За ночь ограблено 6 магазинов. Днем разгромы продолжаются. Идет стрельба. Грабят и громят красногвардейцы и хулиганы. Милицию разоружают. Конечно, если бы была какая-нибудь сила, эту банду грабителей следовало бы разоружить. Против этой «опасности для революции» и предупреждал большевиков «умница» Раковский. Это, по его словам, случилось в Николаеве и других местах... Теперь город во власти открытого грабежа. На улицах перекрестная стрельба... Прасковья Семеновна попала в эту переделку, насилу выбралась. В нашем углу пока тихо.
Часов с 2-3-х большевистскому начальству удалось удалить орду грабителей. У вокзалов поставлены сильные заставы... К вечеру спокойно. Отчасти этому содействовало то, что, кажется, опять двинулись поезда. Эвакуируются лишь по одному направлению - на Лозовую. Беспорядочная орда, грозя расстрелами, вынуждает железнодорожников пускать поезда без очереди и без «отходов». От этого произошло крушение, к счастью, в таком месте, что можно было скоро очистить путь...

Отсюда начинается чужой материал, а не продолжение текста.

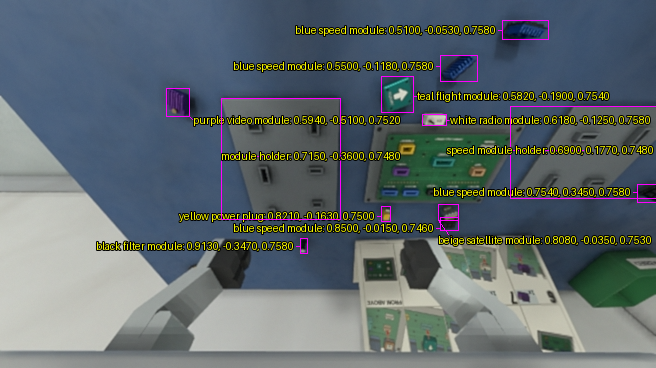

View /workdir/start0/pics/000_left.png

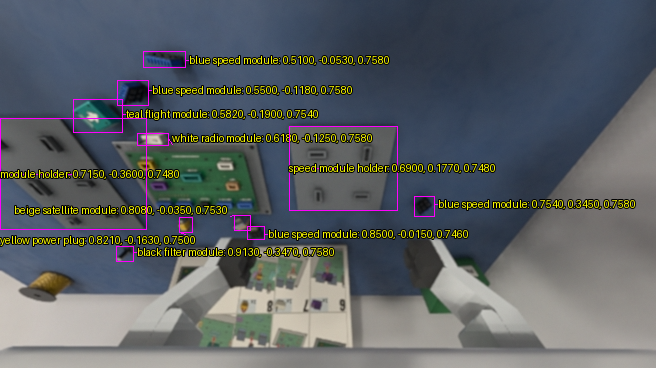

Аркадий Столыпин, племянник премьер-министра П.А. Столыпина, журналист, поэт и художник, 24 года, служил ротмистром 17-го Нижегородского драгунского полка, Грузия:
7 апреля.
Махинджаури. Турки заняли Кобулети, Натанеби и Самтредиа. В Батуми прибыл Энвер-паша. Радость турок была необычайна, и был не только пушечный салют, но и ружейная трескотня, причем пули так и порхали над головами. В городе был подан обед на 60 человек, причем Энвера встречали наши «отцы города» и другие русские.
Вчера опять прошло форсированным маршем много пехоты. Вид у аскеров совершенно изможденный. Обоз почти весь вьючный, на ишаках (эшек) и мулах (катыр), а повозки наши, русские, захваченные в Трапезунде.
Грабежей стало меньше. В Батуми в «hotel London» расположился немецкий штаб. Слухи, что всех русских офицеров заставят являться в Батуми каждые три дня на регистрацию.